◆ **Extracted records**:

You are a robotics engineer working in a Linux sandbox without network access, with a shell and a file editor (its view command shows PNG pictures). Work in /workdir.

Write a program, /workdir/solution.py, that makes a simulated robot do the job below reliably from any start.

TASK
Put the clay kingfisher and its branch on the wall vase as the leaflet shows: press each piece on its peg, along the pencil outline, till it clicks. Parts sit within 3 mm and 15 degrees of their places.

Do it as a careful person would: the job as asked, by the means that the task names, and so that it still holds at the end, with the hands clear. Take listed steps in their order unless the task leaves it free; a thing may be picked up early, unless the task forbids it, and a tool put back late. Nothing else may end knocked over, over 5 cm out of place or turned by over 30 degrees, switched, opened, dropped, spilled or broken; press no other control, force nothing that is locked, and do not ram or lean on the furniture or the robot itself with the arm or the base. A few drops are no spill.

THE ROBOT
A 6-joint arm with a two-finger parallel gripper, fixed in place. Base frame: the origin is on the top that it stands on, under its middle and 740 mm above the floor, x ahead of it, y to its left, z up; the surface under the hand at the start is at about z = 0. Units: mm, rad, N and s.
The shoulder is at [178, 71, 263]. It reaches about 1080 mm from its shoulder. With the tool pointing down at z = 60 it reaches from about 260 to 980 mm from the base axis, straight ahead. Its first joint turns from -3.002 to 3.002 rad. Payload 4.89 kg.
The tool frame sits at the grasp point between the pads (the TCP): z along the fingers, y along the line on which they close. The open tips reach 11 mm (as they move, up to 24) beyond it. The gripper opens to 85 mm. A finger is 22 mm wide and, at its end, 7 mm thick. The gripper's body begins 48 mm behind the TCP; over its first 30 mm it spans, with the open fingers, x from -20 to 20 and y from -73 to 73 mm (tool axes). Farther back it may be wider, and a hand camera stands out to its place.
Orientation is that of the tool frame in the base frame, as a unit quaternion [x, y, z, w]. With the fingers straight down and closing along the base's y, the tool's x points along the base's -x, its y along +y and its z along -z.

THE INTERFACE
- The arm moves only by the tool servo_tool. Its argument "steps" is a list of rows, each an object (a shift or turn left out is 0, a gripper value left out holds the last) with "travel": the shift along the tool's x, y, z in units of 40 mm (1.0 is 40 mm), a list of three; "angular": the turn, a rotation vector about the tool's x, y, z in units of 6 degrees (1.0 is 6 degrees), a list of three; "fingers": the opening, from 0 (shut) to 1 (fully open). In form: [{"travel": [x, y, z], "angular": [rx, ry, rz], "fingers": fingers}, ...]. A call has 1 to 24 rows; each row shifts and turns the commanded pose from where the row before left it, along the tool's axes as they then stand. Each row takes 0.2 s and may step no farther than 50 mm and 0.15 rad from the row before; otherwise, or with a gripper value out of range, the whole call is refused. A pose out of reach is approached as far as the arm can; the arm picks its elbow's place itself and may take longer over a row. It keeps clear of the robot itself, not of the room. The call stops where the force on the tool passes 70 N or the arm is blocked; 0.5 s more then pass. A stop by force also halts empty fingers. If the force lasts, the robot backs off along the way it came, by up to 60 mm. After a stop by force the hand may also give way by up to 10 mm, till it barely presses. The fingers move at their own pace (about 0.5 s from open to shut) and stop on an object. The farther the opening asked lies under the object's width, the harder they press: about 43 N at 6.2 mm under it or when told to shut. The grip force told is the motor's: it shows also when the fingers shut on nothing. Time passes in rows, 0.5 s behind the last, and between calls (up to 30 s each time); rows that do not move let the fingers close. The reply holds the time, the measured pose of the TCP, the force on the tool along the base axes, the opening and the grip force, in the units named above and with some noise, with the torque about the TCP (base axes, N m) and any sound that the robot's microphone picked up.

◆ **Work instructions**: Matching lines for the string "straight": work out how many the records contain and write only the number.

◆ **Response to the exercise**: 2